La Cour suprême traduira certaines de ses anciennes décisions
OTTAWA — La Cour suprême a annoncé qu’elle retirait de son site web toutes ses anciennes décisions qui ne sont pas en anglais et en français, et qu’elle s’engageait à traduire certains de ces jugements, principalement en français, dès 2025.
Le plus haut tribunal au pays a annoncé que, parmi les quelque 6 000 décisions non disponibles aujourd’hui dans les deux langues officielles, « les plus importantes d’un point de vue historique ou jurisprudentiel » seraient traduites l’année prochaine « à l’occasion du 150e anniversaire de la Cour ».
« Elles seront alors accessibles en français et en anglais sur le site web de la Cour. Ces décisions n’auront toutefois pas un caractère officiel, étant donné qu’elles ne peuvent pas être approuvées par les juges qui les ont rendues, ceux-ci étant tous décédés », a annoncé le Bureau du registraire de la Cour suprême dans un communiqué vendredi en fin d’après-midi.
De 1877 jusqu’à l’adoption de la Loi sur les langues officielles en 1970, la Cour suprême n’était pas tenue de traduire ses décisions en anglais et en français. La majorité des jugements rendus sont donc uniquement en anglais tandis que certains le sont seulement en français. Ceux qui ne sont pas bilingues ne sont plus désormais disponibles sur le site web, et les gens souhaitant y avoir accès « peuvent consulter des bases de données en ligne accessibles à tous », précise le tribunal.
La Cour suprême devant les tribunaux
Cette annonce de la Cour suprême fait suite aux démarches judiciaires de l’organisme québécois Droits collectifs Québec (DCQ) qui a déposé une requête devant la Cour fédérale le 1er novembre envers le plus haut tribunal canadien. DCQ plaide que la Cour suprême a enfreint la Loi sur les langues officielles, elle qui refusait jusqu’à son récent communiqué de s’engager à traduire des décisions dans les deux langues officielles.
Le commissaire aux langues officielles avait d’ailleurs donné raison à DCQ dans un rapport d’enquête arguant que le plus haut tribunal au pays se devait de traduire ses anciennes décisions. En 2023, le Parlement a modernisé la Loi sur les langues officielles, obligeant du même coup l’ensemble des tribunaux canadiens à traduire leurs décisions dans les deux langues officielles.
Dans un communiqué lundi, l’organisme québécois accuse la Cour suprême de restreindre l’accès à la justice en retirant ses jugements antérieurs à 1970 non conformes au bilinguisme officiel. Selon DCQ, il y a lieu de « s’interroger par ailleurs sur la légalité de la manœuvre » et suggère « un possible effet de disparition de la preuve pour frustrer l’effectivité des pouvoirs judiciaires de la Cour fédérale à rendre justice sur une situation régulièrement intentée ».

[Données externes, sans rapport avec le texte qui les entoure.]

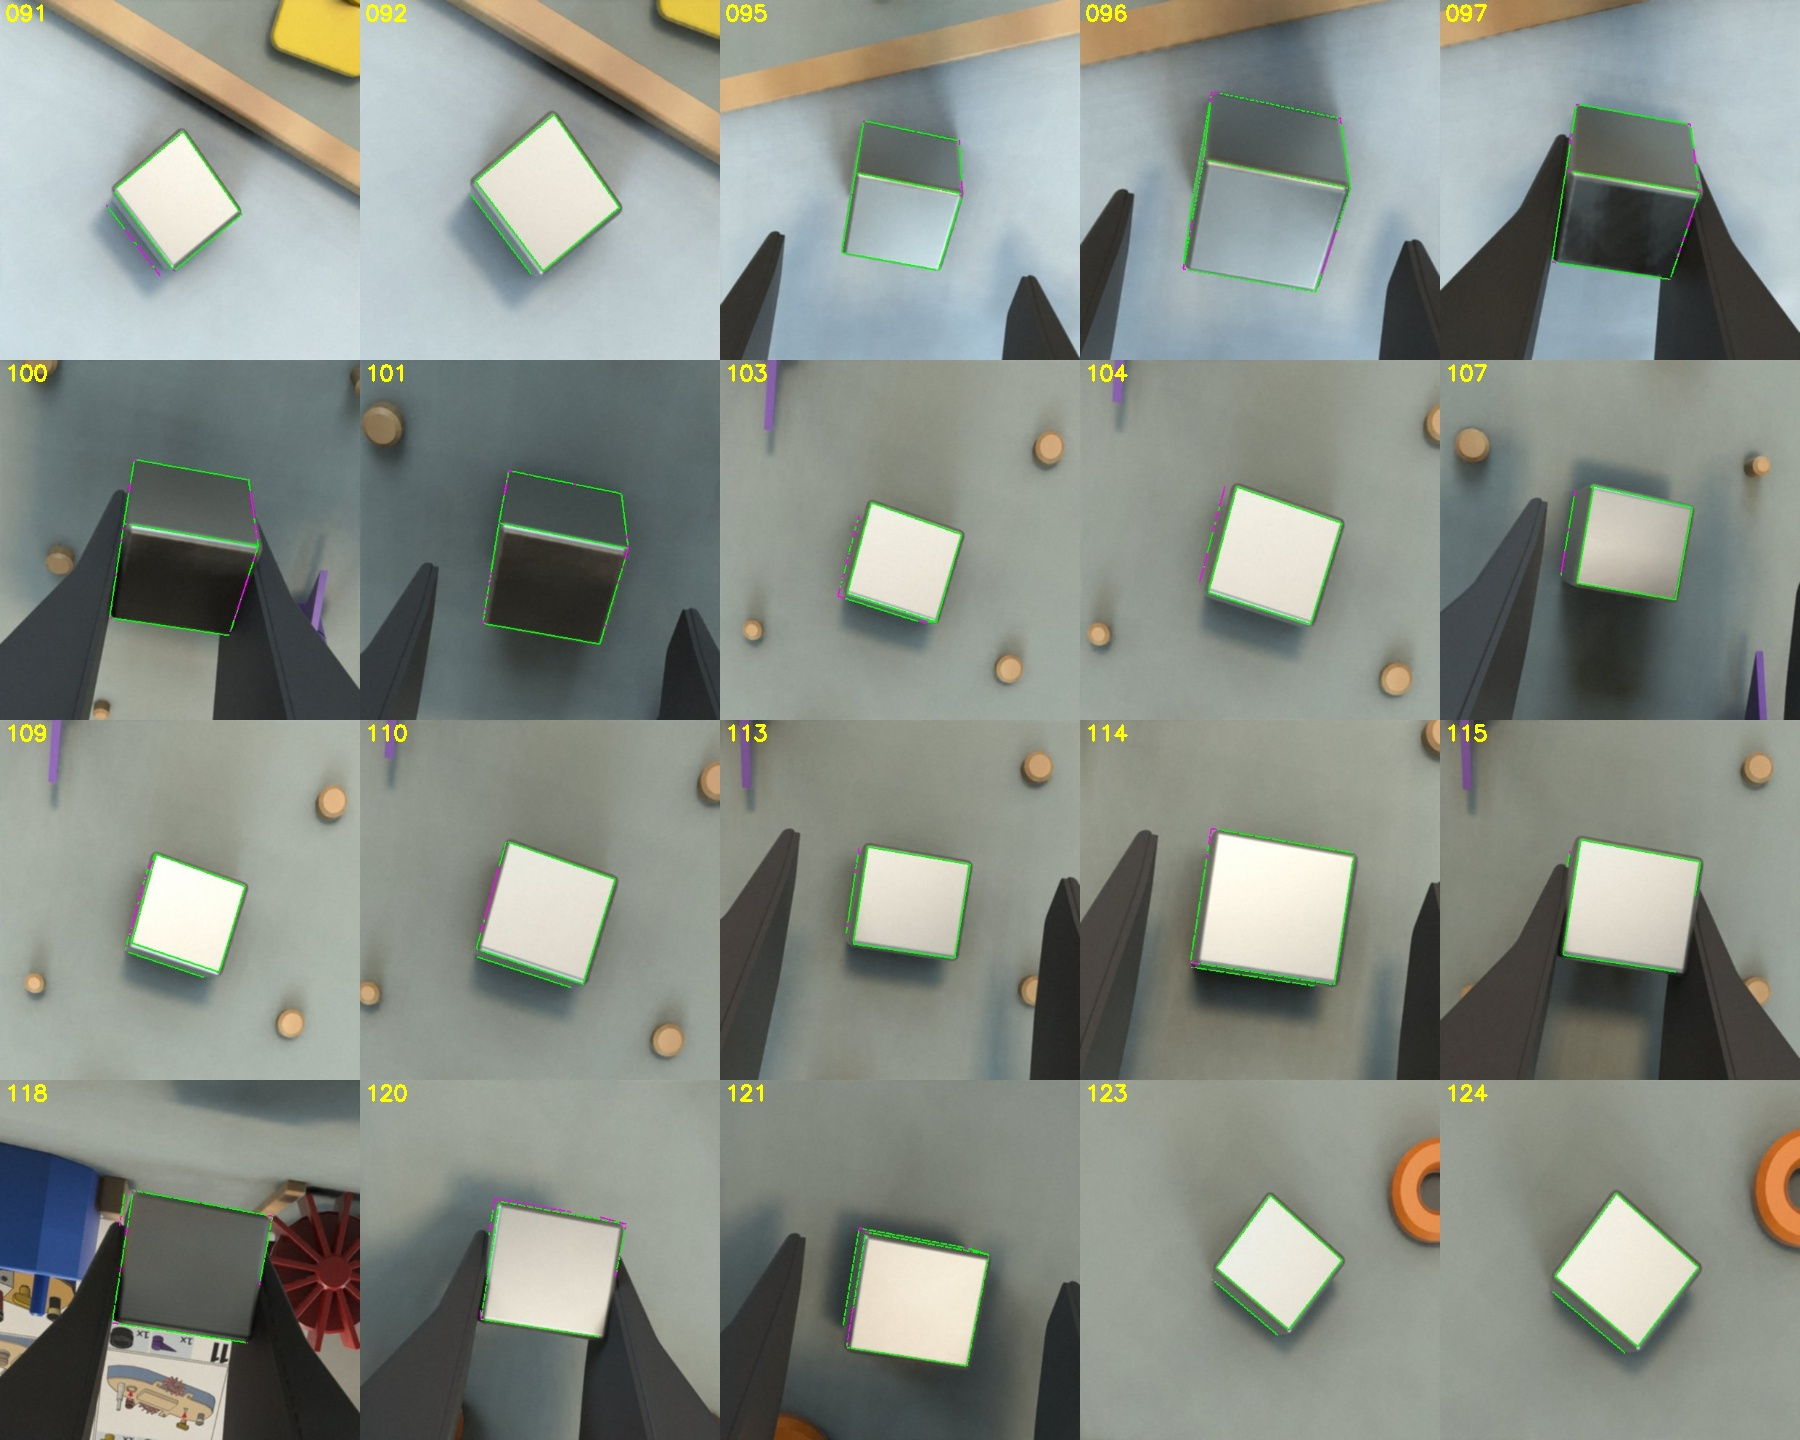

« Cette situation est plutôt surprenante. En effet, la Cour suprême choisit délibérément de restreindre l’accès à la justice, à sa propre jurisprudence et à l’état du droit à la population canadienne plutôt que de déployer les efforts nécessaires afin de respecter les droits linguistiques des citoyens et des citoyennes, en particulier ceux des francophones », déplore DCQ.
L’organisme se targue toutefois que la Cour suprême lui donne raison en acceptant de traduire certaines décisions en français, mais l’accuse de se contredire. Car, durant l’enquête du commissaire aux langues officielles, la Cour suprême arguait que le fait de retirer des décisions antérieures à 1970 irait à l’encontre de son objectif d’améliorer l’accès à la justice pour la population.
« Droits collectifs Québec à la ferme intention de poursuivre ses démarches afin que les droits fondamentaux des francophones soient entièrement respectés par le tribunal de plus haut ressort de l’État canadien », soutient son directeur général Etienne-Alexis Boucher et le président de l’organisme et Daniel Turp.
L’organisation estime que plusieurs questions juridiques restent en suspens, notamment si cette décision de la Cour suprême respecte l’esprit de la Loi sur les langues officielles. DCQ soulève aussi comme problématique à ses yeux que la Cour suprême n’est pas encadrée « une contrainte juridique en matière d’échéancier ou d’identification des jugements qui devront être traduits ou pas ».
Le juge en chef Richard Wagner soutenait que la traduction des quelque 6 000 décisions nécessiterait un investissement de 10 à 20 millions, plus de 100 interprètes et près de dix ans de travail.